Consumers Want Control

Many consumers have come to accept that the most a service provider can do is notify them that their personal information has possibly been stolen, that they are at risk of fraud, or that fraudulent activity has already taken place. It turns out that this passive approach to identity management is no identity management at all.

Up until this point, financial institutions have avoided involving their customers in security matters, not wanting to inconvenience them. However, it turns out that customers want to be involvedrecent research by RSA found that 93% of American digital users want to choose how their personal information and accounts are protected online. They want to feel in control of their identity and digital assets and to have the option of authorizing or confirming digital activities and transactions.

Contrary to a widely held perception, making the change from passive to active authorization and identity management measures can actually help increase revenue. It turns out that, when customers feel empowered by simple, active authentication measures, they feel safer, complete more transactions, and increase their usage of other digital services.

Mobile Offers Control without Sacrificing Usability

In addition to consumers’ willingness to be more actively involved in their own digital security, regulatory agencies are increasingly implementing more proactive measures to ensure that consumers are protected when transacting digitally. In the United States, no specific regulations require measures such as multi-factor or out-of-band authentication, but the latest update to the FFIEC’s IT Examination Handbook, “Appendix E: Mobile Financial Services,” recommends that financial institutions avoid single-factor authentication and instead opt for practices that rely on involving consumers directly in the authentication process. And for institutions doing business in the European Union, the upcoming 2018 PSD2 regulations require Strong Customer Authentication (SCA), which, among other practices, also entails multi-factor authentication.

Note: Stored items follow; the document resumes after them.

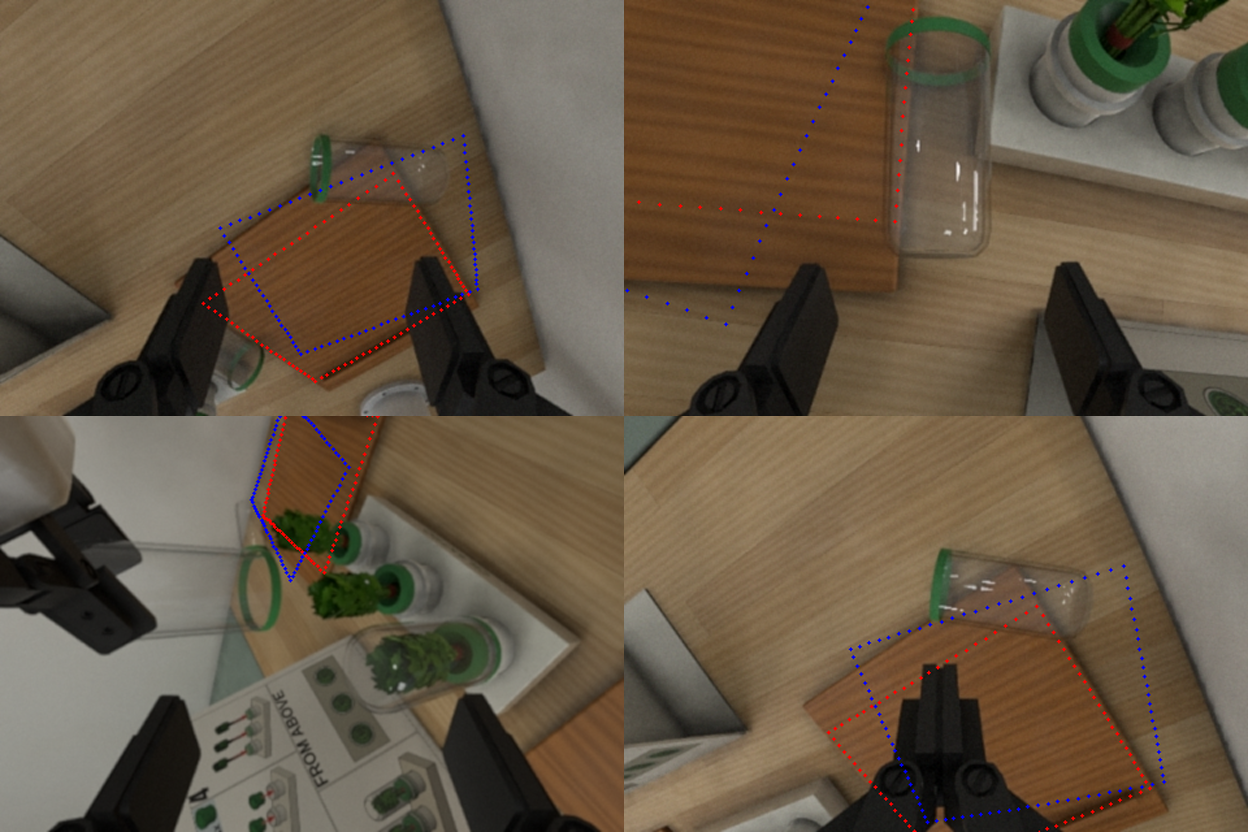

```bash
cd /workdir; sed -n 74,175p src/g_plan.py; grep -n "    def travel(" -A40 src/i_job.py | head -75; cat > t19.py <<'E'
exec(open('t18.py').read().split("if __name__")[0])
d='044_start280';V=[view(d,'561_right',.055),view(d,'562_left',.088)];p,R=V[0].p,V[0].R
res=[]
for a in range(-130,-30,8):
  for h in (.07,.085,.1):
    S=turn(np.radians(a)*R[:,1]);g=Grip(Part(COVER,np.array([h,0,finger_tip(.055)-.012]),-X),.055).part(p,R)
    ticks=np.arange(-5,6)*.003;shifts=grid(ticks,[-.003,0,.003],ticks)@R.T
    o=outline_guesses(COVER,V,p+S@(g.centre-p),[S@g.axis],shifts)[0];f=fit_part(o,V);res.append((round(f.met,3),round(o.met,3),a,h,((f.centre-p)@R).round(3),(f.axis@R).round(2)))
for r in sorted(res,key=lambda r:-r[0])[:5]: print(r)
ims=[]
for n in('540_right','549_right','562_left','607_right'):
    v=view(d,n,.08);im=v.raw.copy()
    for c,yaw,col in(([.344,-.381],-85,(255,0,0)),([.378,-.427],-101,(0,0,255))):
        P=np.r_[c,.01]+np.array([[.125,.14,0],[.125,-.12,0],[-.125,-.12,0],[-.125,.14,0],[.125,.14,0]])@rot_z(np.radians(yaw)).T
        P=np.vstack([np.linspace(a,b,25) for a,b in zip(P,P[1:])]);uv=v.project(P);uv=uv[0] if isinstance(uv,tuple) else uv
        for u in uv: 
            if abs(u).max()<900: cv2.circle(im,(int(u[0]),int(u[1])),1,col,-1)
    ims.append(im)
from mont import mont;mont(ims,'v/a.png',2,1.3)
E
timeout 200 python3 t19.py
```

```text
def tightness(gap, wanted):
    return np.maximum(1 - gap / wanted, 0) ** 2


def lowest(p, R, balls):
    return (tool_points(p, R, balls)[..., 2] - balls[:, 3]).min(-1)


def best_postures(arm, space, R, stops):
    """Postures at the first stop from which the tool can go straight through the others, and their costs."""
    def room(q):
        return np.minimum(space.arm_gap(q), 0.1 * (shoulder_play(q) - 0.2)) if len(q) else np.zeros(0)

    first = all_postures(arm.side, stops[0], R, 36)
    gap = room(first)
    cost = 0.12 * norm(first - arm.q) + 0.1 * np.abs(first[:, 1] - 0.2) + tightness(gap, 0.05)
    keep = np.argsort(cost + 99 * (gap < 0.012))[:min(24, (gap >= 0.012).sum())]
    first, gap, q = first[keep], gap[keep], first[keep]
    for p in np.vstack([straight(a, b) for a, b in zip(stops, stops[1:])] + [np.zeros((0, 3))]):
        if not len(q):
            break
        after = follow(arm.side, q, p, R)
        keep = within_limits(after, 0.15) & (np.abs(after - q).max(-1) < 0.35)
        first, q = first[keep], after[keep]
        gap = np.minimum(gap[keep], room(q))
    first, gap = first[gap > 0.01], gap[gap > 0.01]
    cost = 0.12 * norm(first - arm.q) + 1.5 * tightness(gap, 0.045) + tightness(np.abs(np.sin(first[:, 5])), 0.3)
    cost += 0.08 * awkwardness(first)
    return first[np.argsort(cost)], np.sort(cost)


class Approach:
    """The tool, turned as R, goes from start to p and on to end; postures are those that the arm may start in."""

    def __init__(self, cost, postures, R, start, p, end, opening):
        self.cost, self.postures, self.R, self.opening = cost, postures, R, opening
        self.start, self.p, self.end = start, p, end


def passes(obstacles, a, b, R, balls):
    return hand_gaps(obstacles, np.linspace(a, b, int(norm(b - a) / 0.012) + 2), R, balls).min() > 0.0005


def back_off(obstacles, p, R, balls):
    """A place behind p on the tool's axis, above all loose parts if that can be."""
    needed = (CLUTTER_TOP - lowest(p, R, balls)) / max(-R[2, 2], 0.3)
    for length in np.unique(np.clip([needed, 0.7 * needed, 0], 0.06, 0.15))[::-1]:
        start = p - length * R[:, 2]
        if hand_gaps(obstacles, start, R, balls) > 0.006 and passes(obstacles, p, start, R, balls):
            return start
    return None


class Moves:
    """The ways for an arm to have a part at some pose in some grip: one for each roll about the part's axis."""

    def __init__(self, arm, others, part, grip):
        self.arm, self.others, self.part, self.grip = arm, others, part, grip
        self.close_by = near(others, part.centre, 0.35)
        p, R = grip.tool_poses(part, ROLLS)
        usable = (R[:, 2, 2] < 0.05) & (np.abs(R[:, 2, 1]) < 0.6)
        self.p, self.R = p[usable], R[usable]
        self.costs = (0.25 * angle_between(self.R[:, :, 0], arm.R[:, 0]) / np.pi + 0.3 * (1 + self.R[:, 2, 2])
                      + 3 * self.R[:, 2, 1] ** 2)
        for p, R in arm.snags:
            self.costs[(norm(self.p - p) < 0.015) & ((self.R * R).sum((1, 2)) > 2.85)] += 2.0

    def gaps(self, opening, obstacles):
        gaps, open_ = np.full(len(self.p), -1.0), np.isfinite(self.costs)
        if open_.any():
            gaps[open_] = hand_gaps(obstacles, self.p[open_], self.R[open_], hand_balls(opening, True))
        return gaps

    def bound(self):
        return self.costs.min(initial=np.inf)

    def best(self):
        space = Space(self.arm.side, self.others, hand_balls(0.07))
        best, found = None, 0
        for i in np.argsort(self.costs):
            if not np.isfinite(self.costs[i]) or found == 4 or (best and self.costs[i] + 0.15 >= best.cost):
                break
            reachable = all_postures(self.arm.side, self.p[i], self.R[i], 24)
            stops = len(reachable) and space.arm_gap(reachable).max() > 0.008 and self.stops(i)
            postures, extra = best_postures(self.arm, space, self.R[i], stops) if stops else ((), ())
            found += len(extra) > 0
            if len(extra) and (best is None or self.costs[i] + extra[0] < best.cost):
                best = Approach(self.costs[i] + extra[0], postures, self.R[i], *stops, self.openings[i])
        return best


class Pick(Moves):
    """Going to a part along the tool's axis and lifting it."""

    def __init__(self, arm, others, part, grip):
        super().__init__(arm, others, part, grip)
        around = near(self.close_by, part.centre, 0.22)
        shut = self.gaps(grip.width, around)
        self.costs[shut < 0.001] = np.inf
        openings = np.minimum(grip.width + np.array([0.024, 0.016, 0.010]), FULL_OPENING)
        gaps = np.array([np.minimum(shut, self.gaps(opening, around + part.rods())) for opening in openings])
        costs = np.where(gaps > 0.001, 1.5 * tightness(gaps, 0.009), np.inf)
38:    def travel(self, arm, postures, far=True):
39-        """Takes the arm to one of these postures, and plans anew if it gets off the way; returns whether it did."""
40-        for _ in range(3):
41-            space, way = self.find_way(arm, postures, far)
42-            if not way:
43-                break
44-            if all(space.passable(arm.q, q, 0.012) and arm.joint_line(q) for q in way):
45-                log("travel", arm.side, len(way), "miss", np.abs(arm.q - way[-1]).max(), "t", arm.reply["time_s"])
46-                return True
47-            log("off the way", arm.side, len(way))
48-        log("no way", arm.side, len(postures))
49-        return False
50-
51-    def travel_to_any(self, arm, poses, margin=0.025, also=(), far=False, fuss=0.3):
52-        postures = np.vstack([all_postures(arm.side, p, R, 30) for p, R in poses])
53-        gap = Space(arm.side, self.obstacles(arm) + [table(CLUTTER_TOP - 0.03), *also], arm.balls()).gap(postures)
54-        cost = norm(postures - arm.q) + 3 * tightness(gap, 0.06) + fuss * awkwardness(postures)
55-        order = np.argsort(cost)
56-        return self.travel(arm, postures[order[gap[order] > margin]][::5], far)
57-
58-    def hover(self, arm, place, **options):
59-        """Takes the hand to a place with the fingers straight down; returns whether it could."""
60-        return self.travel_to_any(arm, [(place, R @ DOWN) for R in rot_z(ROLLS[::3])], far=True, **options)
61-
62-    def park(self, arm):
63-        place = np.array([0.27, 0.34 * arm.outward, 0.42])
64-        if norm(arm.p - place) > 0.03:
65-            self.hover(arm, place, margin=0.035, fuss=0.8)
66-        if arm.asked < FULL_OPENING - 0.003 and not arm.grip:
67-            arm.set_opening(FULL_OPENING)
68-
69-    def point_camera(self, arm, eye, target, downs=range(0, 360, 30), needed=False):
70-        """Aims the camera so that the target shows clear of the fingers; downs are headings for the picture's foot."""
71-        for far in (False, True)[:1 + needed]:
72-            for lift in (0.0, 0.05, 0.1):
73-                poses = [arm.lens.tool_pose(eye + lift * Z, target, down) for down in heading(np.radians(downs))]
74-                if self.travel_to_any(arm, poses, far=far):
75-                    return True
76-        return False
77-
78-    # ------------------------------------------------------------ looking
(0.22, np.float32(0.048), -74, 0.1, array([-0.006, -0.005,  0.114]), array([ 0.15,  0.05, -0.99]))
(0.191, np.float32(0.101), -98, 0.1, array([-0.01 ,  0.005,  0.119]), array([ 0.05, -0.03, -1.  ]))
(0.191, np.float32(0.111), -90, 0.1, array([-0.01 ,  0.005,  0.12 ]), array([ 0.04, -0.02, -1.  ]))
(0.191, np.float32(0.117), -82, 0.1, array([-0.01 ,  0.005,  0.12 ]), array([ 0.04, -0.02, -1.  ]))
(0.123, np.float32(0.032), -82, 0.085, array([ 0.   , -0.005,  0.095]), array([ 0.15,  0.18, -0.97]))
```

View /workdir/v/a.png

Having consumers actively participate in protecting their personal data online and authorizing financial transactions does not have to mean inconveniencing them. Mobile technology provides a unique opportunity to balance enhanced digital security with user-friendliness: Putting the mobile at the heart of identity management and authentication is a guaranteed method to make consumers’ lives easier and to simplify their interactions with financial institutions.

Given their ubiquity, mobile devices can become powerful defence mechanisms in the fight against fraud, providing consumers with the means of rejecting fraudulent transactions before they are processed. Leveraging real-time, push-based technology means that authentication notifications can be received, reviewed and confirmed within a matter of seconds, and that the burden on consumers becomes insignificant.

They key to actively involving consumers in their own digital safety lies in an approach that is simple and absolute: empower them by giving them control in the palm of their hand.